The communication interface includes hardware, software, or both providing one or more interfaces for communication (e.g., packet-based communication) between the computing systems over the network. As an example and not by way of limitation, the communication interface may include a network interface controller (NIC) or network adapter for communicating with an Ethernet or other wire-based network or a wireless NIC (WNIC) or wireless adapter for communicating with a wireless network, such as a WI-FI network. This disclosure contemplates any suitable network and any suitable communication interface. As an example and not by way of limitation, the computing systems may communicate with an ad hoc network, a personal area network (PAN), a local area network (LAN), a wide area network (WAN), a metropolitan area network (MAN), or one or more portions of the Internet or a combination of two or more of these. One or more portions of one or more of these networks may be wired or wireless. As an example, the computing systems may communicate with a wireless PAN (WPAN) (e.g., a BLUETOOTH WPAN), a WI-FI network, a WI-MAX network, a cellular telephone network (e.g., a Global System for Mobile Communications (GSM) network), or other suitable wireless network or a combination of two or more of these. The computing systems may include any suitable communication interface for any of these networks, where appropriate.
It should be understood, of course, that the foregoing relates to exemplary embodiments of the invention and that modifications may be made without departing from the spirit and scope of the invention as set forth in the following claims.

Claims

What is claimed is:

1. A system of wireless transmission of audio/video content to a display device, the system comprising:

a wireless transmitter operative to receive audio and/or video;

the wireless transmitter configured to setup a private wireless network;

a display device operative to receive the audio and/or video; and

a processor in communication with the wireless transmitter and the display device, wherein the processor is operative to wirelessly transmit via the private wireless network the audio and/or video to the display device without use of an intervening hardware or computing device.

2. The system of claim 1, wherein the wireless transmission by way of the processor is in real time.

3. The system of claim 1, wherein the processor encodes the audio and/or video into a streaming protocol prior to the wireless transmission.

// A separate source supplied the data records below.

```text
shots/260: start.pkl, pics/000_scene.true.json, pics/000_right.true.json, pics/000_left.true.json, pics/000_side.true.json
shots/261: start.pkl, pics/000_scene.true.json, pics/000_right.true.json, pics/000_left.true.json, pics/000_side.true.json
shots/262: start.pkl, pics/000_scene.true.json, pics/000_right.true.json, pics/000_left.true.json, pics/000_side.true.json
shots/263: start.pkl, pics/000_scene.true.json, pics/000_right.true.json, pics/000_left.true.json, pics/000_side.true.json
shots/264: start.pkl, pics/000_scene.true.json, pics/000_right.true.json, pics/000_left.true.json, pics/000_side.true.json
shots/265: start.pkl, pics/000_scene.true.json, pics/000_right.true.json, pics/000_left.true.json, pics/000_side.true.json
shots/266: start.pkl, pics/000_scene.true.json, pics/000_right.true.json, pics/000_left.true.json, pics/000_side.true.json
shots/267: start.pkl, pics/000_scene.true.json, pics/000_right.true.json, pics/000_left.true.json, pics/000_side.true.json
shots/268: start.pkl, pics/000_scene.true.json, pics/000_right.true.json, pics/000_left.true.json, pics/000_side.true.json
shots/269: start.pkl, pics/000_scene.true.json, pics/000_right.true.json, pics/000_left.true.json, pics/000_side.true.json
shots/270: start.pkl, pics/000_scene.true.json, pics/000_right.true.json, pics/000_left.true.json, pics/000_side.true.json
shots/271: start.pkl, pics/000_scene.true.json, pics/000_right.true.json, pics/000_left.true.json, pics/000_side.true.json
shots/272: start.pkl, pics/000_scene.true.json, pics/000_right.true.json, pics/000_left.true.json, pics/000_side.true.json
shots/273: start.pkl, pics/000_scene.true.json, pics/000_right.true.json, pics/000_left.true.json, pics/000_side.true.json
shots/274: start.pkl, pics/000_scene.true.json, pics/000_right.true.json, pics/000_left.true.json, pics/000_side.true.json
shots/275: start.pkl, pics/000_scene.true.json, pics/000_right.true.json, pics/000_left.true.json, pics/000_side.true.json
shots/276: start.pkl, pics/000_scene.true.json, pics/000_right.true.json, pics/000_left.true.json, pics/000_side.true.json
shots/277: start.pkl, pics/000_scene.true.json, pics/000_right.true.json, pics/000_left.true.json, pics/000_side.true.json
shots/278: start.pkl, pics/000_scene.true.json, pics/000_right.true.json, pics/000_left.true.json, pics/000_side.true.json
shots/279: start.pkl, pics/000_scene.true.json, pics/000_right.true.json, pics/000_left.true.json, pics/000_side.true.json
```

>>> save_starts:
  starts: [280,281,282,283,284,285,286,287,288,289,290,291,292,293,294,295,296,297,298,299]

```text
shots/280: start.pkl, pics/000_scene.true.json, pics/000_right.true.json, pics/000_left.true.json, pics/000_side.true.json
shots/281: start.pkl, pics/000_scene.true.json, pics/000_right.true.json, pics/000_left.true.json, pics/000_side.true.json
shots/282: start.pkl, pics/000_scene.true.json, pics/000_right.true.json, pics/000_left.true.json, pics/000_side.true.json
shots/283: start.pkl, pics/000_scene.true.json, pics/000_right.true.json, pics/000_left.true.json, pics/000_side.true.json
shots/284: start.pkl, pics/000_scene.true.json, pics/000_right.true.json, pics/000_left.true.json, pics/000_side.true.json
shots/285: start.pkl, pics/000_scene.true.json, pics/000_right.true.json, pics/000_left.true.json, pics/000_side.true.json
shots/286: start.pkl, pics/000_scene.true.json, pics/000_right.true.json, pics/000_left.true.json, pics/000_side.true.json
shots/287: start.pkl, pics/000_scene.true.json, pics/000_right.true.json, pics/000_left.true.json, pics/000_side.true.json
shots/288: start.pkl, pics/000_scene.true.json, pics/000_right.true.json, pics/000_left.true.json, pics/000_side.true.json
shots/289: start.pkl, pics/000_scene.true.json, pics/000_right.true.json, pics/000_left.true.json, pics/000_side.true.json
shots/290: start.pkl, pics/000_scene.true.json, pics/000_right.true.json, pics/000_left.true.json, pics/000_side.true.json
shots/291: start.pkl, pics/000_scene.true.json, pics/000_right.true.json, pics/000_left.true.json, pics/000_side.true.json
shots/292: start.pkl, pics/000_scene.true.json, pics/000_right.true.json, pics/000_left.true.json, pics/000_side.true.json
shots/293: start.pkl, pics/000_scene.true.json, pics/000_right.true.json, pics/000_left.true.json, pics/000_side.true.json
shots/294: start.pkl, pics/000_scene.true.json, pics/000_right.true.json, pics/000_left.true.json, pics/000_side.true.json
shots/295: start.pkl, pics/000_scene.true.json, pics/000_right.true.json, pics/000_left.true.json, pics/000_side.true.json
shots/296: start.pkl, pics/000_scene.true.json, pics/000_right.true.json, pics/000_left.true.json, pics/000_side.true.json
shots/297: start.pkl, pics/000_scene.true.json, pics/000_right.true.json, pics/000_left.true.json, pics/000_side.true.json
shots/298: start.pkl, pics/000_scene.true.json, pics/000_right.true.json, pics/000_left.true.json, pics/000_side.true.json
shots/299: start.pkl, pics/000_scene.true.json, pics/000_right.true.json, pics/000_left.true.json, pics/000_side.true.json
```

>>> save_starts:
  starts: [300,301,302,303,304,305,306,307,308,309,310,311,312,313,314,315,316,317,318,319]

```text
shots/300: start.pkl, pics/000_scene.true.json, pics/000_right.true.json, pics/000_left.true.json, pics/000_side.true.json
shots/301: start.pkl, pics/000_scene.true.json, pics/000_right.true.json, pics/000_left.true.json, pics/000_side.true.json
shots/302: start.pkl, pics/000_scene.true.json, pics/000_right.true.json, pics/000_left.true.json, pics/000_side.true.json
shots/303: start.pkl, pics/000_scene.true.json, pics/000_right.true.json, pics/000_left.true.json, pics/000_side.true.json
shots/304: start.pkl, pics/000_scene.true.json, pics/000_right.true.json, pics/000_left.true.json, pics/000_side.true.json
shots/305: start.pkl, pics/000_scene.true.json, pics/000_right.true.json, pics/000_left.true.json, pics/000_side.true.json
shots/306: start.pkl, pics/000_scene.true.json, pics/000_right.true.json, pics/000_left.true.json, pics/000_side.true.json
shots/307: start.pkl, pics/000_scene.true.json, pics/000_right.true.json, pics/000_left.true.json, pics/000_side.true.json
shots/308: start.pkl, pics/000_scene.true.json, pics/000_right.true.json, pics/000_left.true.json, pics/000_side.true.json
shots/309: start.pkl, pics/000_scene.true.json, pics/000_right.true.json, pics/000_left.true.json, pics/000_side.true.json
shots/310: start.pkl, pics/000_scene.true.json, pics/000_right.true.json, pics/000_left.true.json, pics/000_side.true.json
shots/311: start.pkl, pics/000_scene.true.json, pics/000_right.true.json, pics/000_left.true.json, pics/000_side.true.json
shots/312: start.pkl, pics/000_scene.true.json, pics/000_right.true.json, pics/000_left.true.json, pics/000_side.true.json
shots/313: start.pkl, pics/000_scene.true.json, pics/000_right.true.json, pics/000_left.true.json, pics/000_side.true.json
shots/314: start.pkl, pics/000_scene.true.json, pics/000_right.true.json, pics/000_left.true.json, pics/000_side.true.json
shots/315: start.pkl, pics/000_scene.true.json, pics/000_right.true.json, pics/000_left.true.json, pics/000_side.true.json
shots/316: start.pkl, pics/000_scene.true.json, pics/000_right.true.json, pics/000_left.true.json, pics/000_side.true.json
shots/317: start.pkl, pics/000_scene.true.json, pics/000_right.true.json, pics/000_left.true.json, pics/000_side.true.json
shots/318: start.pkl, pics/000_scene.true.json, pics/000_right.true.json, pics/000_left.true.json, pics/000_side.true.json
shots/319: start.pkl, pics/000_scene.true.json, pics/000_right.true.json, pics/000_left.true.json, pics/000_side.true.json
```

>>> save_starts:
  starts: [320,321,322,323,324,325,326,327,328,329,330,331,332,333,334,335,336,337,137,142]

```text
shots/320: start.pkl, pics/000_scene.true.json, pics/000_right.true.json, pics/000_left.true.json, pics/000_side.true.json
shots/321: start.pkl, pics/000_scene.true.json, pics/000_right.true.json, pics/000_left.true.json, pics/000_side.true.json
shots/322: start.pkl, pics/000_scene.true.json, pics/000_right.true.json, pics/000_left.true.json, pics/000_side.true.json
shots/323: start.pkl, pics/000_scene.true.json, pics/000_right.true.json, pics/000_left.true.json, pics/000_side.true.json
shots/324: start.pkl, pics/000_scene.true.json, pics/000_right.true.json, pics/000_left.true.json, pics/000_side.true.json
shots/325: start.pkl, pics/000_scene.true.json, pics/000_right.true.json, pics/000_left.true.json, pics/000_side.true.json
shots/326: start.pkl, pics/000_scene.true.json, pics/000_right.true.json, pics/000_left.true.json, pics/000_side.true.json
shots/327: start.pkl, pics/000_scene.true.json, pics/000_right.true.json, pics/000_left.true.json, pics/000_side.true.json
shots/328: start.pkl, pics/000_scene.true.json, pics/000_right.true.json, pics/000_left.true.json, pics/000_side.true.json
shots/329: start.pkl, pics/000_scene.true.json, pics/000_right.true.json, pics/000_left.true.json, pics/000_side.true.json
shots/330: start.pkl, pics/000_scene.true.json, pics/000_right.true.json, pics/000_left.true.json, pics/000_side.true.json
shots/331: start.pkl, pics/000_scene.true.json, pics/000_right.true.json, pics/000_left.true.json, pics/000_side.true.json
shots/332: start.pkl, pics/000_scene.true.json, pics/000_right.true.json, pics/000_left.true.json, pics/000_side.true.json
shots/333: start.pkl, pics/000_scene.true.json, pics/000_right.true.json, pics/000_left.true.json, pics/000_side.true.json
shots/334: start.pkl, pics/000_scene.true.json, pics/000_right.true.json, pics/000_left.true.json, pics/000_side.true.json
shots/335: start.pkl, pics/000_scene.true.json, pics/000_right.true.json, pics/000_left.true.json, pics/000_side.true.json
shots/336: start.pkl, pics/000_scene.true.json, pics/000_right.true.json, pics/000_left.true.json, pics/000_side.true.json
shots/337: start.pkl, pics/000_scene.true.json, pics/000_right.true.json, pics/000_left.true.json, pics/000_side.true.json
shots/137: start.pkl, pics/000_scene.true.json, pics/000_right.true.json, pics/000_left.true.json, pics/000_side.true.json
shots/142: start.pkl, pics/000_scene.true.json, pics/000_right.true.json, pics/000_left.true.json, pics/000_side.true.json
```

4. The system of claim 1, wherein the display device is a virtual reality headset.

5. The system of claim 4, wherein the display device is operative to perform digital magnification on the audio and/or video.

6. A method for a person with limited vision to watch video content, the method comprising:

providing the system of claim 5;

operatively associating the virtual reality headset and the person; and

electrically connecting audio and/or video with the wireless transmitter.